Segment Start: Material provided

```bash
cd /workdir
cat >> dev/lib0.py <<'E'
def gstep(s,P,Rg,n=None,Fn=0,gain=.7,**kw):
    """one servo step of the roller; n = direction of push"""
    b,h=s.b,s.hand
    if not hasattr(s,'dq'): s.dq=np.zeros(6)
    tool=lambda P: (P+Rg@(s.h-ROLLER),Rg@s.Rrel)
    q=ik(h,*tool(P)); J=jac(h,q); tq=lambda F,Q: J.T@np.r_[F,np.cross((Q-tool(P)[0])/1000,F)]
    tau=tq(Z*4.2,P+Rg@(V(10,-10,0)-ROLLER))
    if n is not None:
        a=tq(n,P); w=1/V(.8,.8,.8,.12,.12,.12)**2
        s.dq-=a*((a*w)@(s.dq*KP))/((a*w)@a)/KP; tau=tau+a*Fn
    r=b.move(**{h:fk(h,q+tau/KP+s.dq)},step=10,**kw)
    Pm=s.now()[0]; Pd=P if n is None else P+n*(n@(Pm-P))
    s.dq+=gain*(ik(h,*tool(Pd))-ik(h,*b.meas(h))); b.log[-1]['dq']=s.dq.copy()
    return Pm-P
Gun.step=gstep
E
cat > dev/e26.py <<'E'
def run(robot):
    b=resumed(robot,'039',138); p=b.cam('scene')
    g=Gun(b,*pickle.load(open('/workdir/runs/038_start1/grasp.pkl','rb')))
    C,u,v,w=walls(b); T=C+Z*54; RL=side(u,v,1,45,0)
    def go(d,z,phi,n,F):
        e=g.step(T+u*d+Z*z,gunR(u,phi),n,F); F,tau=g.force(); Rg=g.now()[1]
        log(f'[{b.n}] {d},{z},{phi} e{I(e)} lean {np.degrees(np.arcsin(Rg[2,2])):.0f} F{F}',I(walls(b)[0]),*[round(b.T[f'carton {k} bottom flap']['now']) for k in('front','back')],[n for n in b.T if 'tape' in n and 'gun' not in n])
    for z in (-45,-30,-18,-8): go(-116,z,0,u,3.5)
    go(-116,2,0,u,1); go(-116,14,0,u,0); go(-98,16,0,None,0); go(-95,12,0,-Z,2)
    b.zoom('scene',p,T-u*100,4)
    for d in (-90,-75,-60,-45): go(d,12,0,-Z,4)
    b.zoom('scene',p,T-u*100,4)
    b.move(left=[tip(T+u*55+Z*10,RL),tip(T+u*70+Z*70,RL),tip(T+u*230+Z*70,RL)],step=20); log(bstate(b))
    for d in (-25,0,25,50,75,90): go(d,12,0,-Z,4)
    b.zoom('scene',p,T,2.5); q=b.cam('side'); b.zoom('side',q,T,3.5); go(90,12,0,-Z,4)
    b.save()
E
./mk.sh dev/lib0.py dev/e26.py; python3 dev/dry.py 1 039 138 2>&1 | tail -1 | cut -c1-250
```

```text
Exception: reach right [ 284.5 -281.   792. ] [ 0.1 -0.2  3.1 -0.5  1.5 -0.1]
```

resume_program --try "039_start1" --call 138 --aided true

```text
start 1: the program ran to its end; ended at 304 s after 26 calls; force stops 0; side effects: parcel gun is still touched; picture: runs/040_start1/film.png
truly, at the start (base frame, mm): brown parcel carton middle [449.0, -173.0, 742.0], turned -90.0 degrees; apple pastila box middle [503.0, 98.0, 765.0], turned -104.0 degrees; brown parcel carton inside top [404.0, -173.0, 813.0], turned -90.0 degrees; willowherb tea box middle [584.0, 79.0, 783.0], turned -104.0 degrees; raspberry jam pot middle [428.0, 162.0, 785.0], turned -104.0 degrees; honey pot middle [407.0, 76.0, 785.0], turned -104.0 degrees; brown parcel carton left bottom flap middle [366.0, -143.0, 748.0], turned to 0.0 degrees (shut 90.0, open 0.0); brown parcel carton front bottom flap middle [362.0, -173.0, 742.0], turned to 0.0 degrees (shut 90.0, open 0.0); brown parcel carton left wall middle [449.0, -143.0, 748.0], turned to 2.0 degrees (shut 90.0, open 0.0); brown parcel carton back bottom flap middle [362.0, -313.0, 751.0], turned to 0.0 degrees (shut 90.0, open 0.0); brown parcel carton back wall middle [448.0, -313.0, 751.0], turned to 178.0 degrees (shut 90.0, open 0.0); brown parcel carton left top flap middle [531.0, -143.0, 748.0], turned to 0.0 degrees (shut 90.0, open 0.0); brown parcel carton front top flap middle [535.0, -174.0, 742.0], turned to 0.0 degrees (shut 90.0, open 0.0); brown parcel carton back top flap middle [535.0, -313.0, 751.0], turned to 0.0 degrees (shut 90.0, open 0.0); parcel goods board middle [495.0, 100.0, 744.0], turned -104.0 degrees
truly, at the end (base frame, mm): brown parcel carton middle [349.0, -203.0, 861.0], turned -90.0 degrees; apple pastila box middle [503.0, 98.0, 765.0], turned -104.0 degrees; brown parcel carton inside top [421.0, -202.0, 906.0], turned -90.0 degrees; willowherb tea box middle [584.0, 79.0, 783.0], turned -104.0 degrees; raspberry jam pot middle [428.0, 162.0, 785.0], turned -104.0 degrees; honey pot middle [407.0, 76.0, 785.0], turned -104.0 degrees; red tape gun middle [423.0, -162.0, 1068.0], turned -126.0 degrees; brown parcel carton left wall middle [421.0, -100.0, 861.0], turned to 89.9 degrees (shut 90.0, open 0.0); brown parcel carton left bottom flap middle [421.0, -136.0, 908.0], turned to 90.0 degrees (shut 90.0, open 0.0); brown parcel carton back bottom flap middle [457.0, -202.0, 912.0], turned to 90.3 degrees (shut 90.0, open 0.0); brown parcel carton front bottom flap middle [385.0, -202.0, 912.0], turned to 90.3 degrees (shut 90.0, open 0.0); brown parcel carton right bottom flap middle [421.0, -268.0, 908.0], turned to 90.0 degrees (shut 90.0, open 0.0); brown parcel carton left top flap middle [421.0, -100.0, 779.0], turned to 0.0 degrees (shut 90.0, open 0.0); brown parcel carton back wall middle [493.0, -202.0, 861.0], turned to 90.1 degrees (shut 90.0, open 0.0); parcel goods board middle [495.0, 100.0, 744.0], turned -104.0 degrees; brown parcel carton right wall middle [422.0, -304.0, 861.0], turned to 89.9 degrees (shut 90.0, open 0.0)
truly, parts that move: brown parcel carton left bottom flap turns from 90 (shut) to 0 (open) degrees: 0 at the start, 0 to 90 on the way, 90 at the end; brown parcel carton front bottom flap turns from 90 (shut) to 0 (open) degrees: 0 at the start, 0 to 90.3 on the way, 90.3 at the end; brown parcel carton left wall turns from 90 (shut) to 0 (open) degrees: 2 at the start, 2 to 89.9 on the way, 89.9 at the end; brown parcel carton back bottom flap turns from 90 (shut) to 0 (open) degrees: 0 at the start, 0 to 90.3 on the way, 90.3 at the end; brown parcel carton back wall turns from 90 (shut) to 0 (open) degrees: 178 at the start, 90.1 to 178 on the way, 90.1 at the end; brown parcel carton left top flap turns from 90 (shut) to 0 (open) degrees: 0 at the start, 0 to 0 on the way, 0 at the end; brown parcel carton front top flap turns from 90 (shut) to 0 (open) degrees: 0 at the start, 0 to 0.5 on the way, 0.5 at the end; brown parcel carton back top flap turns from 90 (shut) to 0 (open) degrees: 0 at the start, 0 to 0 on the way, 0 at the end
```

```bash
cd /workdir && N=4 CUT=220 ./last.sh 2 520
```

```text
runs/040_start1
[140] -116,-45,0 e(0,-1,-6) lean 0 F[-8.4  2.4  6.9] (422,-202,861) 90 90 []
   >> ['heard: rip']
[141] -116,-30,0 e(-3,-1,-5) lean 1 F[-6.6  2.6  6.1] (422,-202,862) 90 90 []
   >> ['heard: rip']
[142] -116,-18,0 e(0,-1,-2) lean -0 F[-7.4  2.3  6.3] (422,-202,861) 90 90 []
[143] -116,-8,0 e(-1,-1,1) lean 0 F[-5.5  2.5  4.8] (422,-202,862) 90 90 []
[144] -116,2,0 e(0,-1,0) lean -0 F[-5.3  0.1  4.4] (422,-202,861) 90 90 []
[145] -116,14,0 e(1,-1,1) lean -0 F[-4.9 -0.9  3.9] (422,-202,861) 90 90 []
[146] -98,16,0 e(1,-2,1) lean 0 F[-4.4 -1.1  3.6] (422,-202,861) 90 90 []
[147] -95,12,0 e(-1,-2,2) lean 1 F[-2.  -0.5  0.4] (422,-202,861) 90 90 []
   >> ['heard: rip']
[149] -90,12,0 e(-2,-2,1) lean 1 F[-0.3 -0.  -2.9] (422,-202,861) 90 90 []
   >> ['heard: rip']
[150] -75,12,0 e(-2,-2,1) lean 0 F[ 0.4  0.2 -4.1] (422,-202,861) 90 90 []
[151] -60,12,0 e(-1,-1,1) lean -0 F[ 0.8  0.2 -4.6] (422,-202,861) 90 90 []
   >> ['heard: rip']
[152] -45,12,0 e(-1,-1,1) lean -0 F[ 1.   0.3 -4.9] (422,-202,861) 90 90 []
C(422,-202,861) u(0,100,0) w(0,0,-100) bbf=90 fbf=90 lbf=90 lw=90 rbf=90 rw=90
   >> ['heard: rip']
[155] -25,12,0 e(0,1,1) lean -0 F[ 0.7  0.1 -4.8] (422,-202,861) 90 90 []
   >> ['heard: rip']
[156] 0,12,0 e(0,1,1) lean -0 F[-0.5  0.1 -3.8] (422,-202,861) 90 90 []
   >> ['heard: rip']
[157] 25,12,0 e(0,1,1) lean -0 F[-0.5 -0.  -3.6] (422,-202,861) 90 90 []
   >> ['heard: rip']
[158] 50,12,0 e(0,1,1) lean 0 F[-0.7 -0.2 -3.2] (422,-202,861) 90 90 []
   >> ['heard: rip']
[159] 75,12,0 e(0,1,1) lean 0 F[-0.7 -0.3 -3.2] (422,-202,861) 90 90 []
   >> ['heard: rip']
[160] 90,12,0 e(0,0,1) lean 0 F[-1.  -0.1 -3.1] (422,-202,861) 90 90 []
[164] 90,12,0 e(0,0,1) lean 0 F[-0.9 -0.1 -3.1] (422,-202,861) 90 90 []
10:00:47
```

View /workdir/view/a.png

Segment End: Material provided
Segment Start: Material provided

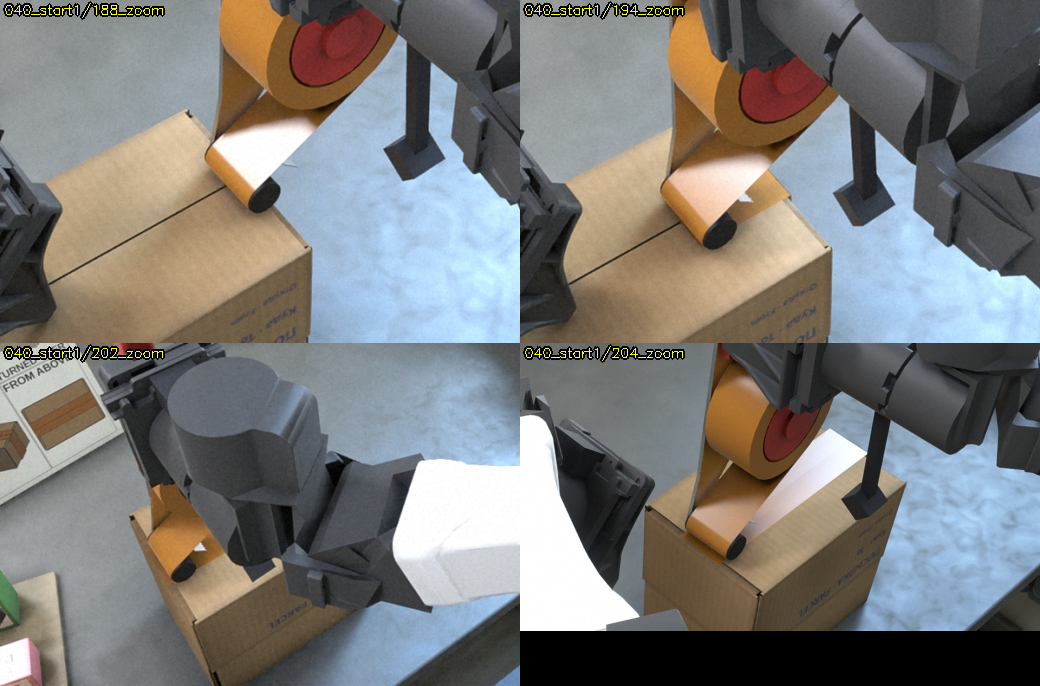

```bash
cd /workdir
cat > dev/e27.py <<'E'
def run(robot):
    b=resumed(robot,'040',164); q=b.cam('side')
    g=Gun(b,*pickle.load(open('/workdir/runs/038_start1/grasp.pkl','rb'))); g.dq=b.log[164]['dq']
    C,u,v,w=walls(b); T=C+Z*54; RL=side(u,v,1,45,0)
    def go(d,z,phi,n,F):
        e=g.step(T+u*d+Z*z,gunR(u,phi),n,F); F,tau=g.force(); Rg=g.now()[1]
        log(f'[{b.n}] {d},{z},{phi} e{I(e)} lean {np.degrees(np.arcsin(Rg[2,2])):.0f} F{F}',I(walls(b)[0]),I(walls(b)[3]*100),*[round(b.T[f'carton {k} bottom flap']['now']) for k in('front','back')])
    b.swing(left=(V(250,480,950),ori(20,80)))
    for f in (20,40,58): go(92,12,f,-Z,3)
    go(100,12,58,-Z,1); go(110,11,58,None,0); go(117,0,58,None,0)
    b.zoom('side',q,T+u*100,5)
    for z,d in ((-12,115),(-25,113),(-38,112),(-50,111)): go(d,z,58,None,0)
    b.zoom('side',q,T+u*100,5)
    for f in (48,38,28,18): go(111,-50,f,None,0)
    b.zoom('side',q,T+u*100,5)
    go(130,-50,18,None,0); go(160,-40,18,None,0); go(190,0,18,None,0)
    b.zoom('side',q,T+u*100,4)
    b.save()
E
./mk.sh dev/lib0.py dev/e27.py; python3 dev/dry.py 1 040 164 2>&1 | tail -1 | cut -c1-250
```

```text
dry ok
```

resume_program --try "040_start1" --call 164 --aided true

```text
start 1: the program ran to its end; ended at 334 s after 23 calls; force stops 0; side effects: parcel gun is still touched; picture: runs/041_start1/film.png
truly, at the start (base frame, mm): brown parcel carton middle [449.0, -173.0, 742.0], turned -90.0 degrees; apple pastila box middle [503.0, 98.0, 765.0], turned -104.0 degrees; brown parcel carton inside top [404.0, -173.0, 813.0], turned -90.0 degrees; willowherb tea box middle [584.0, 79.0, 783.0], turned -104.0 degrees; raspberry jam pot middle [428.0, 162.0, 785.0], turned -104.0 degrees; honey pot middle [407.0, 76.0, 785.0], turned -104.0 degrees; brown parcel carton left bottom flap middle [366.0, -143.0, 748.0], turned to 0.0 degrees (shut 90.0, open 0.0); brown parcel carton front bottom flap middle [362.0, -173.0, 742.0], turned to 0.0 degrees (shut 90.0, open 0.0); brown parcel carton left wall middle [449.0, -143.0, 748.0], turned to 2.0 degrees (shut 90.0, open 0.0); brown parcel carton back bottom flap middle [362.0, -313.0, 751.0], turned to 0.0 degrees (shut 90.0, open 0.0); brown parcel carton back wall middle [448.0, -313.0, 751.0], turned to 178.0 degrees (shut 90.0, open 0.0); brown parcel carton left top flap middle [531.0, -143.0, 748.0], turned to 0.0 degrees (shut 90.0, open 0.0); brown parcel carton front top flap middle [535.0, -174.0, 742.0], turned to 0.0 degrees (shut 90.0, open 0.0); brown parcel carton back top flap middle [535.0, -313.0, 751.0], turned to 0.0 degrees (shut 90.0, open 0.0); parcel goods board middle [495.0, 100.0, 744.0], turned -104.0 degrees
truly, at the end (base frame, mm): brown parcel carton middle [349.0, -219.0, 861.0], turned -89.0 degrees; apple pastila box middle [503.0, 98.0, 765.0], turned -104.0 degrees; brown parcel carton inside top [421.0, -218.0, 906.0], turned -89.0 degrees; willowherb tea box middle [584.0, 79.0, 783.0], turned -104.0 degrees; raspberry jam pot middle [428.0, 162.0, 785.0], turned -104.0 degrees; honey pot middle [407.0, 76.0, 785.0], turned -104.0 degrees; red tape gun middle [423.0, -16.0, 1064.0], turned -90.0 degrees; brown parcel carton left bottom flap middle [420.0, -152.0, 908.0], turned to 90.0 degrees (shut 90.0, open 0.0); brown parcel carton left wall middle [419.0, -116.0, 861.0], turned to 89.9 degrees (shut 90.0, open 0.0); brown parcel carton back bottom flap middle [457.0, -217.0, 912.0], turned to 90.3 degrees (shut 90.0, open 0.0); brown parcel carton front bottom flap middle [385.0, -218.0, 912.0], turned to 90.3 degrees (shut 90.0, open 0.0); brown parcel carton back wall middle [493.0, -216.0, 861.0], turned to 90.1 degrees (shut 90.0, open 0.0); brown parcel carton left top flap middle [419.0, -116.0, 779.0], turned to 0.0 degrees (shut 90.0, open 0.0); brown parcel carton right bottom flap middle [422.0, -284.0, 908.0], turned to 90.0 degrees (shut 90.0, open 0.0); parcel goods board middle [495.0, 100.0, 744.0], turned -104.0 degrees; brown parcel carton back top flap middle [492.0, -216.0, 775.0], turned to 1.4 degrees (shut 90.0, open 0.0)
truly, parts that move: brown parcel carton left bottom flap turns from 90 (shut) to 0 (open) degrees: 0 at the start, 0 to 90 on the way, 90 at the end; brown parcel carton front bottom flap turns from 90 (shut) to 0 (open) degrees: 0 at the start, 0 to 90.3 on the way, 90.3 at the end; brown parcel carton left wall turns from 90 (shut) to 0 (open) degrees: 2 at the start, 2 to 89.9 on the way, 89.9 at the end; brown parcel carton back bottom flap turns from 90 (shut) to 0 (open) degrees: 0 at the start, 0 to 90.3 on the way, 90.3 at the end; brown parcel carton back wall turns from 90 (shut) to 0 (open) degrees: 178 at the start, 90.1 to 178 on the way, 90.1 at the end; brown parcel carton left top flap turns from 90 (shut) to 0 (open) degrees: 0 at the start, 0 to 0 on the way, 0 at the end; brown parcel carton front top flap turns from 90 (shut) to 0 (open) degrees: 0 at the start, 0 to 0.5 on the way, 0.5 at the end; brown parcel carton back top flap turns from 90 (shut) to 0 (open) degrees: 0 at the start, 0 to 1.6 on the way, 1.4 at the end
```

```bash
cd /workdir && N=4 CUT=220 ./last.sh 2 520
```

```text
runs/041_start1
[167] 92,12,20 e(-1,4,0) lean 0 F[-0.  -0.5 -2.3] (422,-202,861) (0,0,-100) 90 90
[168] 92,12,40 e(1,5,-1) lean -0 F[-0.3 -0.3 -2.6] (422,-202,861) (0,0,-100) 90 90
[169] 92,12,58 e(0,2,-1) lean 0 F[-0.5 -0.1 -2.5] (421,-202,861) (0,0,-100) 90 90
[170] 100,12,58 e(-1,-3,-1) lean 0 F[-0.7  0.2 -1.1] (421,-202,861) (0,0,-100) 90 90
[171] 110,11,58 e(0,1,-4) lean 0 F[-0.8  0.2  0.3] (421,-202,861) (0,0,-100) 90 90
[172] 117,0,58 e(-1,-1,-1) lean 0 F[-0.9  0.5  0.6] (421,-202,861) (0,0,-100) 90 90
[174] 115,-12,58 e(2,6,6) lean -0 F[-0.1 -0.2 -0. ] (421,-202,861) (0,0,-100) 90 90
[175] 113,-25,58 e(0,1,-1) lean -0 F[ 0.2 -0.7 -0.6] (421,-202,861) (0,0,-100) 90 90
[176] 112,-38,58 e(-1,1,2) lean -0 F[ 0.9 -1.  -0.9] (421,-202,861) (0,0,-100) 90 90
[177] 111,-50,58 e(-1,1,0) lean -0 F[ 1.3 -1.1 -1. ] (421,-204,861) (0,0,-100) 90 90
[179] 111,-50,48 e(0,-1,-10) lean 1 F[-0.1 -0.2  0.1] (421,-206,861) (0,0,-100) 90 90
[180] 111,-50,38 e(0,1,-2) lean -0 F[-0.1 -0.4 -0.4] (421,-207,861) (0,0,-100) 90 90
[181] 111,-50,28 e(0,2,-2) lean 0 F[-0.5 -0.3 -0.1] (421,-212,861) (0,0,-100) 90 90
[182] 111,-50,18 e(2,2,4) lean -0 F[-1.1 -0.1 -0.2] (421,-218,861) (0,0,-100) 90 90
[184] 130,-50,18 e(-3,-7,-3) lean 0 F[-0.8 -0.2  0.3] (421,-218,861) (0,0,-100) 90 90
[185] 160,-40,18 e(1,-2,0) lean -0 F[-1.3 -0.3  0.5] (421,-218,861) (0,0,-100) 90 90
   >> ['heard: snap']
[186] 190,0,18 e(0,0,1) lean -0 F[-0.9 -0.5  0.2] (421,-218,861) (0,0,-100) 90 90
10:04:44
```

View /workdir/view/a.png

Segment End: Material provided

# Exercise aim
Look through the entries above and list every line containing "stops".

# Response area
start 1: the program ran to its end; ended at 304 s after 26 calls; force stops 0; side effects: parcel gun is still touched; picture: runs/040_start1/film.png
start 1: the program ran to its end; ended at 334 s after 23 calls; force stops 0; side effects: parcel gun is still touched; picture: runs/041_start1/film.png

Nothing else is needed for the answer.